Джабраил Алхазуров сидел дома у Ахмата, пока тот чувствовал себя героем в горотделе милиции, и с печалью в глазах листал свои старые нотные тетради, которые берег и возил с собой повсюду, куда бы судьба его ни забрасывала. Именно их он считал главной ценностью своей жизни, именно они показывали ему, чем он был когда-то. Он не открывал эти тетради уже много лет. Просто возил с собой, но не открывал умышленно, не желая совмещать настоящее с прошлым, потому что они несовместимы. Теперь не выдержал, открыл – место, наверное, сказалось, близость к родному дому. И расслабился... Непростительно расслабился... Теперь и руки очень просились к инструменту, но об инструменте пока следовало забыть, как о какой-то несбыточной мечте. Во-первых, в доме капитана милиции такого предмета и быть не может, потому что Ахмату в детстве медведь на ухо наступил, во-вторых, как только соседи услышат звуки музыки, они сразу заподозрят неладное. Ни к чему подвергать себя и Ахмата вместе с семьей излишнему риску.
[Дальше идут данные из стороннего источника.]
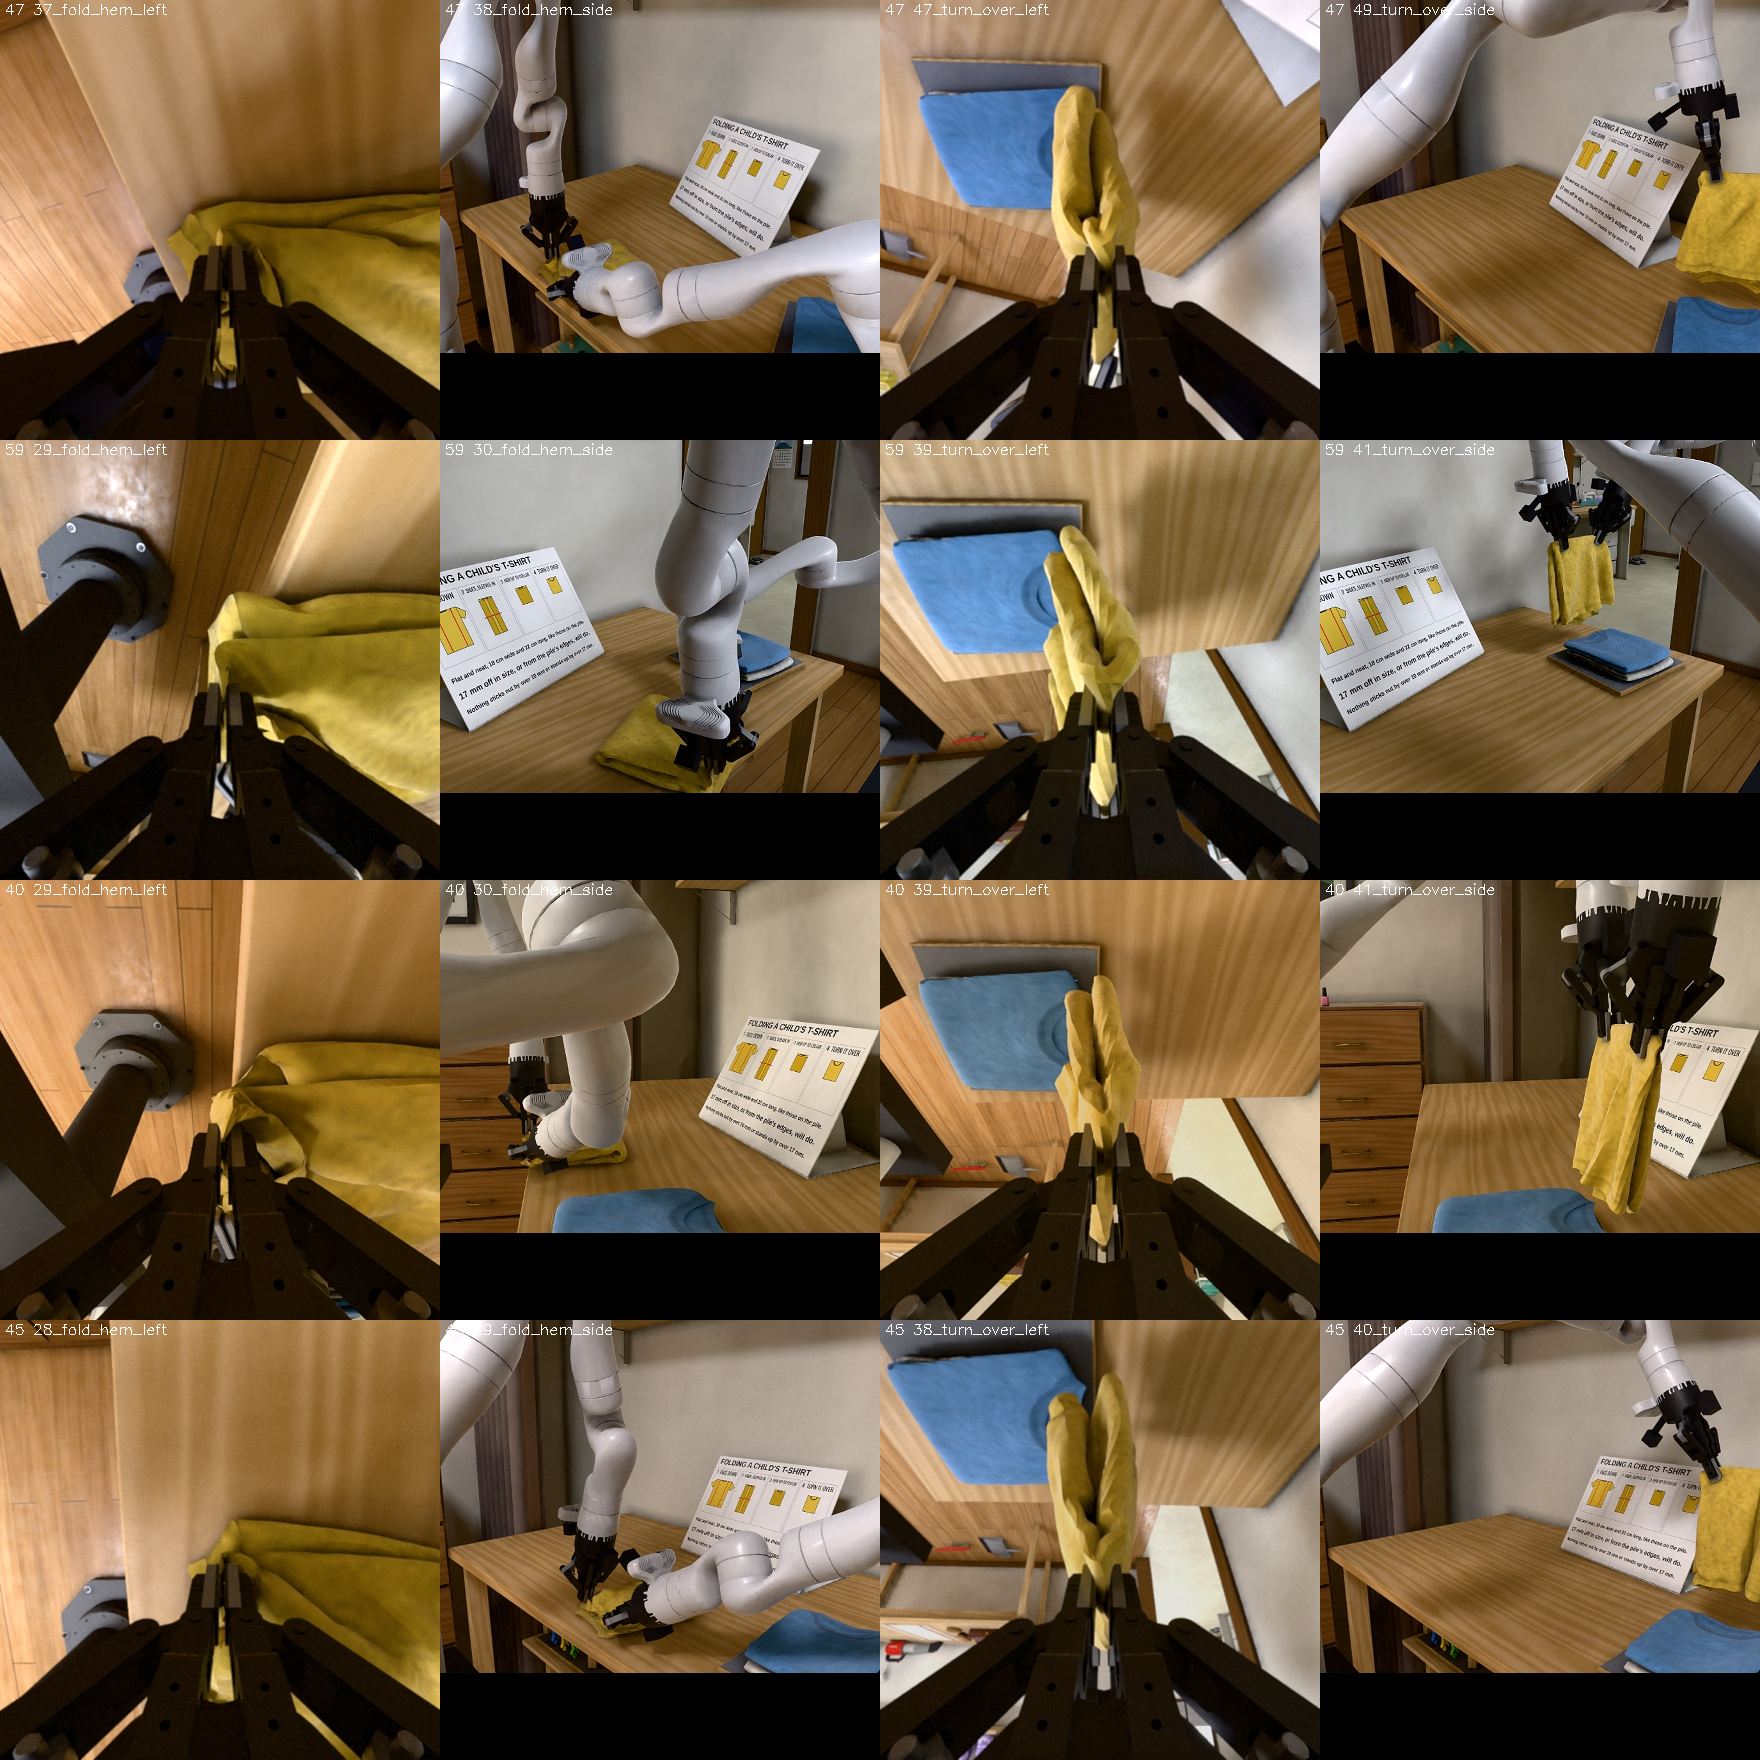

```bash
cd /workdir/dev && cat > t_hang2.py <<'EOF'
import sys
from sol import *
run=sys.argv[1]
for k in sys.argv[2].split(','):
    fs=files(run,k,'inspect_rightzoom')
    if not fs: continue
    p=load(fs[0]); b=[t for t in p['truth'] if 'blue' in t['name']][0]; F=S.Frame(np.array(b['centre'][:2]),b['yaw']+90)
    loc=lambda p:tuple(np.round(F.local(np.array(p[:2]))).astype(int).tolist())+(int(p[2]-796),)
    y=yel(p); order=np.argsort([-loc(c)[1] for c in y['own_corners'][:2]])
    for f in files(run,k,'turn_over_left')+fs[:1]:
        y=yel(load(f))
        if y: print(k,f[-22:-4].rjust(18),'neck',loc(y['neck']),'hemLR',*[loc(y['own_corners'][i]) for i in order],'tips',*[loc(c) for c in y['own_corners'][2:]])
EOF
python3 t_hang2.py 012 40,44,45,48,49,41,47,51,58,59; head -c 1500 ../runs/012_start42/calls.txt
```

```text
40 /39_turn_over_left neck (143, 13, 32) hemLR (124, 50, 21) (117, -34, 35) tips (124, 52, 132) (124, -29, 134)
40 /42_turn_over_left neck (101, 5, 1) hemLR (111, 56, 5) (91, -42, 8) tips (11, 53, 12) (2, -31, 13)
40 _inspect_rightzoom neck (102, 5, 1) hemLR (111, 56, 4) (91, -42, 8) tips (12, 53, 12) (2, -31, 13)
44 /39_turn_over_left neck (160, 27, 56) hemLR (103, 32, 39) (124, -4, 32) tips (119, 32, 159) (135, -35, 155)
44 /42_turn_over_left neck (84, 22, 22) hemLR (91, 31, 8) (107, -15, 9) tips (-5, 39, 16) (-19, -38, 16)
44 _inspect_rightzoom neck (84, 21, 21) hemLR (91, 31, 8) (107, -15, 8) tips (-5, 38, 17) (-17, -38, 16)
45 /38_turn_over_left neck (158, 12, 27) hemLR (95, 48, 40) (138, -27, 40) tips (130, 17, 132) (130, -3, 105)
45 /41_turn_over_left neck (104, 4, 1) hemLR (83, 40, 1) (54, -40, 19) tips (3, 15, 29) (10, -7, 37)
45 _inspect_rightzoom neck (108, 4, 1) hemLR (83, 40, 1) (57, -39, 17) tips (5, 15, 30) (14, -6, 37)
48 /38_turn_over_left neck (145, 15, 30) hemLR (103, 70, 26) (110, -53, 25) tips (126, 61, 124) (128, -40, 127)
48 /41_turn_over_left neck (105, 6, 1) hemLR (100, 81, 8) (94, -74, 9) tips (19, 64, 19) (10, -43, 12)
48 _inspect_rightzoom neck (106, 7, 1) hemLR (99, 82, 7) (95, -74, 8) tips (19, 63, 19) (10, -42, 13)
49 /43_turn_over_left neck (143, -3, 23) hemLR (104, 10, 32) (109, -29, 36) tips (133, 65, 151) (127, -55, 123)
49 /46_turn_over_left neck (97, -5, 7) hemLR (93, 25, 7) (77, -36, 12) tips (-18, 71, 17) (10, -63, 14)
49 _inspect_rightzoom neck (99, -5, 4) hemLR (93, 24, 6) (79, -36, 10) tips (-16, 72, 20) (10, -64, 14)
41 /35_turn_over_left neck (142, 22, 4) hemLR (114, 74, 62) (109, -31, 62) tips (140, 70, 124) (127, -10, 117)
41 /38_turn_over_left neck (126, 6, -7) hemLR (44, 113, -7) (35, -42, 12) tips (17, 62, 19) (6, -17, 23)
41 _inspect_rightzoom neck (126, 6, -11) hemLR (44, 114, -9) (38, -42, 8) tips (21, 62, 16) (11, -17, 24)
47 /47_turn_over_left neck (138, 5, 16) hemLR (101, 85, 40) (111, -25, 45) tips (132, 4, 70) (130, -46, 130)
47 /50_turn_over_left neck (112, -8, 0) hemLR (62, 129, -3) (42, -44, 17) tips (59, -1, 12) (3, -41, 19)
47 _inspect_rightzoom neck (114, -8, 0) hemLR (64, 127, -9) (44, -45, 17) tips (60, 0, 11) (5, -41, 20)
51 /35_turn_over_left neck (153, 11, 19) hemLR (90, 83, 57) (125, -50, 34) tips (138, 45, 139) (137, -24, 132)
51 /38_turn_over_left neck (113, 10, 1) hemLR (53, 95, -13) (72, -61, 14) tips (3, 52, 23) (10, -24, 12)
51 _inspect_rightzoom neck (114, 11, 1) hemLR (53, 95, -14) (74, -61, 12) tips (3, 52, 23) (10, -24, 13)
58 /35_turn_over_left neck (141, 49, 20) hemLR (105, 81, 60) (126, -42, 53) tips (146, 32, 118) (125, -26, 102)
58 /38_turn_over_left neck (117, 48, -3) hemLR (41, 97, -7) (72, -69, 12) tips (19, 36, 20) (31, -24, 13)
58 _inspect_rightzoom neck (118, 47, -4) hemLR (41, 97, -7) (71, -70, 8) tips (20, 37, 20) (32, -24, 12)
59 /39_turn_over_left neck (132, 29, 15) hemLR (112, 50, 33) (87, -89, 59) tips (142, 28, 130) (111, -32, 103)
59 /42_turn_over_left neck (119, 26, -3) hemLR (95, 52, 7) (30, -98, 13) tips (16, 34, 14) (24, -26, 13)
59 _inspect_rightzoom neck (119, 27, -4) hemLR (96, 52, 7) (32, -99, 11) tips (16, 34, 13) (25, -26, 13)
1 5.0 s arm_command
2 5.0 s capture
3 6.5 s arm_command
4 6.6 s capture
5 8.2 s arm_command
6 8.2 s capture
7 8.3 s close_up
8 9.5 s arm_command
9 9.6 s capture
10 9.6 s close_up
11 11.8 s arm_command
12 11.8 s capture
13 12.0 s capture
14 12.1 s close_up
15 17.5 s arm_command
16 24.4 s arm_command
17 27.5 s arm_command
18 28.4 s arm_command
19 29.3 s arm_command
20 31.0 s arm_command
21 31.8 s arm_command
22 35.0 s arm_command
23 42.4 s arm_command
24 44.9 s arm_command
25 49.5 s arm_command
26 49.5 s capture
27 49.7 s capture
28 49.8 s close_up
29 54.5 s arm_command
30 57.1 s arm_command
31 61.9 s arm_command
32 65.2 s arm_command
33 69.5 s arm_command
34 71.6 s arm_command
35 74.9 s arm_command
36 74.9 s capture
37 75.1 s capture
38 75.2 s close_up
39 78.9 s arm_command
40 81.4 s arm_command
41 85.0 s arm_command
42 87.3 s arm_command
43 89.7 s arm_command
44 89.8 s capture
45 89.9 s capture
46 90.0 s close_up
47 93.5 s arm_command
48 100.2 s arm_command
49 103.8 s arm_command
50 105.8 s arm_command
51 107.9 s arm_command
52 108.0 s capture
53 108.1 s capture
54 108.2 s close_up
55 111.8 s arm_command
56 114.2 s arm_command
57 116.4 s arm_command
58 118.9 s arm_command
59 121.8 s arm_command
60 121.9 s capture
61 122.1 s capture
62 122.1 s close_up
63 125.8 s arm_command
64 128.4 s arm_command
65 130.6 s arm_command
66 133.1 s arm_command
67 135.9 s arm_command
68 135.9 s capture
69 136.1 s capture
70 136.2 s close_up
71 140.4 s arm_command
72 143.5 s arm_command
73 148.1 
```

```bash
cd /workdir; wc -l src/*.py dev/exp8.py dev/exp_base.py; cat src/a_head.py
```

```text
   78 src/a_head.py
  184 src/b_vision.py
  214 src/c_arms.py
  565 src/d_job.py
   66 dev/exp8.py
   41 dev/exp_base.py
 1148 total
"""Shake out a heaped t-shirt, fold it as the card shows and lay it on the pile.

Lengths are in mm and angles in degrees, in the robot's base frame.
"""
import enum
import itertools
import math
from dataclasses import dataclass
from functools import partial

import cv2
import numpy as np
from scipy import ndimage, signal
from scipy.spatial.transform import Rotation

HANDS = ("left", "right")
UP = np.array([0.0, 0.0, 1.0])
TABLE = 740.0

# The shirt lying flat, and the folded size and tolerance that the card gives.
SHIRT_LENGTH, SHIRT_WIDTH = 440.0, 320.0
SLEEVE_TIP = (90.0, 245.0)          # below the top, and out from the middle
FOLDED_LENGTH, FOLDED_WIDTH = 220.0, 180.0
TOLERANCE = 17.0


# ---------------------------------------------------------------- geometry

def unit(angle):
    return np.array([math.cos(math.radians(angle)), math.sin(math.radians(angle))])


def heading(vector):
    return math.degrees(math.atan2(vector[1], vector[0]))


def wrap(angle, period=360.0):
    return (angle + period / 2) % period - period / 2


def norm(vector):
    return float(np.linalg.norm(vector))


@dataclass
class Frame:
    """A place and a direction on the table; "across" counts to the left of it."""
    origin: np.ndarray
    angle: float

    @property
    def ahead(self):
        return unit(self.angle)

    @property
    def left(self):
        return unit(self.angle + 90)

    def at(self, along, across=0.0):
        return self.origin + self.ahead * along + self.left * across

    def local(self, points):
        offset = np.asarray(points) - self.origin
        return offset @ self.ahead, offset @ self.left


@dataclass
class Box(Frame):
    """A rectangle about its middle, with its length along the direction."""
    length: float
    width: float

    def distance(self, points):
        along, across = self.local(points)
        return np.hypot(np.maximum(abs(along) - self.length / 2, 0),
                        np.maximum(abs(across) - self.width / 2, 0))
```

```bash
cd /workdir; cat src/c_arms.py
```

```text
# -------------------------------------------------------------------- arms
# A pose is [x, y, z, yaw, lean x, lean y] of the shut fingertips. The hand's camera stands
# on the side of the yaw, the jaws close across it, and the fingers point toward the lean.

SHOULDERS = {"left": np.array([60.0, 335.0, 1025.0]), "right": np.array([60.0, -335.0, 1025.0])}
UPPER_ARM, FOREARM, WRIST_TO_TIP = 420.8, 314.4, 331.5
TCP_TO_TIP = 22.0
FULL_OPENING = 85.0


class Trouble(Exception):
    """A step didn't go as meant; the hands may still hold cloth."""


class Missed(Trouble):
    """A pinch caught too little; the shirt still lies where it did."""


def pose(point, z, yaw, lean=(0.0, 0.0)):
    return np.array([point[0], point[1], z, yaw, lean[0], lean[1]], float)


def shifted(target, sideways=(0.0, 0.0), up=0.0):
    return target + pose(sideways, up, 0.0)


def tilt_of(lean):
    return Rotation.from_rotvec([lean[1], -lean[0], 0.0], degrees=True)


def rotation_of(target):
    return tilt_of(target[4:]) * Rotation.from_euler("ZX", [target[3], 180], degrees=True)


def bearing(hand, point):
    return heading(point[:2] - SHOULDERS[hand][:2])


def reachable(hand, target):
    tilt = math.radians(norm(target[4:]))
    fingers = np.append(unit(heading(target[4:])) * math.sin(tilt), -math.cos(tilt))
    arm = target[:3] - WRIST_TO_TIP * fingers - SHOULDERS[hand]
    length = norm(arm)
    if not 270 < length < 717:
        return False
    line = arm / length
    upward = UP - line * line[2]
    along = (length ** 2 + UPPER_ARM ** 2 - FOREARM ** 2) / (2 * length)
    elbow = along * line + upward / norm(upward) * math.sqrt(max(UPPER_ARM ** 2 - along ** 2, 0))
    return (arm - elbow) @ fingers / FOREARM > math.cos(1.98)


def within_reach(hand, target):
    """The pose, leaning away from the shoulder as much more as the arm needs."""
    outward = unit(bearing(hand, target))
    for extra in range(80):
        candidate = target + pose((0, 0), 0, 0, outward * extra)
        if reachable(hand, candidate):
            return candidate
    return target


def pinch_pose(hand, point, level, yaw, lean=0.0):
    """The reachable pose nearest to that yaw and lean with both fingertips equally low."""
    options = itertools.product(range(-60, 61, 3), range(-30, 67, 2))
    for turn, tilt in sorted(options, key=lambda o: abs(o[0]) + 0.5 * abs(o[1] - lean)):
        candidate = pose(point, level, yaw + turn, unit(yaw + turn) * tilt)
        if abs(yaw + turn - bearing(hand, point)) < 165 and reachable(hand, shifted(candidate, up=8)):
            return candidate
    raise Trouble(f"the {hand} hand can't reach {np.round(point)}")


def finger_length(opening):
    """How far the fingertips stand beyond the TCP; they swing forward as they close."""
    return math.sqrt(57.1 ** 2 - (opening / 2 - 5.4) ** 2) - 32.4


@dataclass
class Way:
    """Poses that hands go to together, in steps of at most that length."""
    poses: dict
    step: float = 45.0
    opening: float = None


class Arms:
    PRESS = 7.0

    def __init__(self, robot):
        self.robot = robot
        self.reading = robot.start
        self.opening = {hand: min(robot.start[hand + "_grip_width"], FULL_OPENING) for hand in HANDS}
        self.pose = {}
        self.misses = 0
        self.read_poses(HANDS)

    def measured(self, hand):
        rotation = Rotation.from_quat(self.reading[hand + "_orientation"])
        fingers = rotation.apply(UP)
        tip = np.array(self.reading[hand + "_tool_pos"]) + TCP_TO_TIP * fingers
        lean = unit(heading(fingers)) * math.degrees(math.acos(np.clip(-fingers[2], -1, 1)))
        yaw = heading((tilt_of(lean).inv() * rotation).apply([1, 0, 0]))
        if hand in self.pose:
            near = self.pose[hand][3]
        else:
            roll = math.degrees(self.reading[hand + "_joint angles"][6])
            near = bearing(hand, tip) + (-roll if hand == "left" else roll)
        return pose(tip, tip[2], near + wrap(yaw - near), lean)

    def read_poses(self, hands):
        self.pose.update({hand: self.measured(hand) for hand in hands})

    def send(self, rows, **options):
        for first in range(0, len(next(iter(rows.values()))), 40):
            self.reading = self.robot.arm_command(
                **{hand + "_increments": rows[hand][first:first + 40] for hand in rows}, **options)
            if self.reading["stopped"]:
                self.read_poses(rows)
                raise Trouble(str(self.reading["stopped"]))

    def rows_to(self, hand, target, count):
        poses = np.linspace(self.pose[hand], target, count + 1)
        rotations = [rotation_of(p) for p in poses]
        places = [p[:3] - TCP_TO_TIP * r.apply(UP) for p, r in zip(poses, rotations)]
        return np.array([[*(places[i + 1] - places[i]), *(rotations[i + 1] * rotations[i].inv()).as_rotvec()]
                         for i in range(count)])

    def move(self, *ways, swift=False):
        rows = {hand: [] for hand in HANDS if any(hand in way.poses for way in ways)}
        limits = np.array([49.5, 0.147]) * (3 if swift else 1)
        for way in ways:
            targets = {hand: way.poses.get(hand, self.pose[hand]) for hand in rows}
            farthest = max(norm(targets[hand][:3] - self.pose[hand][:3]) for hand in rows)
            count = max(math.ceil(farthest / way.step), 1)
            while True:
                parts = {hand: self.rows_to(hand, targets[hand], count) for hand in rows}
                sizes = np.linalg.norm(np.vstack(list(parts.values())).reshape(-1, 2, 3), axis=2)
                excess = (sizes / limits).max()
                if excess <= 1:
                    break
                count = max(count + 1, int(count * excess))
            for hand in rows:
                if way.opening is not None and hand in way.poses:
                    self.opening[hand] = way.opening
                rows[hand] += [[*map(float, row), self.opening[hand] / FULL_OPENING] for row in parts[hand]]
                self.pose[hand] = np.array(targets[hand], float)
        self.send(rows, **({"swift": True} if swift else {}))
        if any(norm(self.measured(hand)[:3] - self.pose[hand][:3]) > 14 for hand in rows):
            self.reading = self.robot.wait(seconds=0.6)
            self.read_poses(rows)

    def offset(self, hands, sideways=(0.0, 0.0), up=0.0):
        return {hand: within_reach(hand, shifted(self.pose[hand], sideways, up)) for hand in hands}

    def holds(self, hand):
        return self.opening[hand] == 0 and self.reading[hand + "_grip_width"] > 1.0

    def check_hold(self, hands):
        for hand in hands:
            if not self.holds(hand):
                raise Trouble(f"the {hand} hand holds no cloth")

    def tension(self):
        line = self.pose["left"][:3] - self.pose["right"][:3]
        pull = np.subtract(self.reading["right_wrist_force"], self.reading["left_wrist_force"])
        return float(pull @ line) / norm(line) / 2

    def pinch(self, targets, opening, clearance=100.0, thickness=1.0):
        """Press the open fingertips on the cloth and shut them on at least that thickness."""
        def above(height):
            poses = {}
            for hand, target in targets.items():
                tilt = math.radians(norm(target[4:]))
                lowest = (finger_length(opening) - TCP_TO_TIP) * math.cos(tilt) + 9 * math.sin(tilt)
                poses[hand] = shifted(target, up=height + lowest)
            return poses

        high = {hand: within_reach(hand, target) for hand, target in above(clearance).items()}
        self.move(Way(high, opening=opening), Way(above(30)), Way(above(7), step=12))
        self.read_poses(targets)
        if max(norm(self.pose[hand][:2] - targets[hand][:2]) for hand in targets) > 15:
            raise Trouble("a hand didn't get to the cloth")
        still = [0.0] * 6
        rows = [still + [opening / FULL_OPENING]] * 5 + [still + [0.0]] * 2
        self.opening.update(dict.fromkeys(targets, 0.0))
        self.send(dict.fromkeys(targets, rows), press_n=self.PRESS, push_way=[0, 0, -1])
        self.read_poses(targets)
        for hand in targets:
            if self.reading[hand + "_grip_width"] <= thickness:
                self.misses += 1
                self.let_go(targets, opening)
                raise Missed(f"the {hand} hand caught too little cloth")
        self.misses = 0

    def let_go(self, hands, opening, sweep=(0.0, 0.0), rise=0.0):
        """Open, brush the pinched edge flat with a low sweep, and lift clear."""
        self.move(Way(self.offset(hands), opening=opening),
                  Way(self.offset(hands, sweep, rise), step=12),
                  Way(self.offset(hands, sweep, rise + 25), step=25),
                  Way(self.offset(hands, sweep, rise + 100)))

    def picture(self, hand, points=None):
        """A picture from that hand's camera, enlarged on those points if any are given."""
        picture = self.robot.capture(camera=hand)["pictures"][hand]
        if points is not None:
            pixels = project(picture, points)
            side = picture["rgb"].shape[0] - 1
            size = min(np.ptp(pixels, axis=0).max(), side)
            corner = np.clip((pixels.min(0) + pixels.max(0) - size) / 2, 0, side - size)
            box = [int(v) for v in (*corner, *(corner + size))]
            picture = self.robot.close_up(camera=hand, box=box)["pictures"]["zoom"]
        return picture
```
Можно просто сидеть, читать ноты и слушать свою музыку. Так Джабраил и делал, и пальцы сами собой пробегали по краю стола, словно клавиши искали. Это было больное, мучительное, но сладкое состояние. И ничего страшного, что стол был круглым, а клавиатура никогда такой не бывает. Даже с закрытыми глазами Джабраил представлял себе каждую октаву, каждую клавишу инструмента, и по-настоящему слышал ушами то, что было у него самого в душе. Джабраилу казалось, что он в состоянии написать нечто гениальное. Ему не однажды уже приходила в голову такая мысль, но сейчас, когда перед ним открывается перспектива большой самостоятельной операции, он не только в ней свою силу чувствовал, но чувствовал ее и в творении музыки. Пусть пока только в мысленном творении. Придет время, все изменится... Он обязательно напишет что-то такое, что будет отражать все его внутреннее состояние, весь тот трепет, страх, отчаяние и жажду подвига, что переплелись в сердце в тугие неразрывные узлы... И обязательно начало должно быть сопряжено с плачем, и конец тоже должен быть таким же. Джабраил видел это, как первоначальный плач своего народа, органично перерастающий в гнев и вызывающий чужой плач... Нечто подобное... Нечто подобное – но в музыке... Потому что музыка – это тоже частица жизни...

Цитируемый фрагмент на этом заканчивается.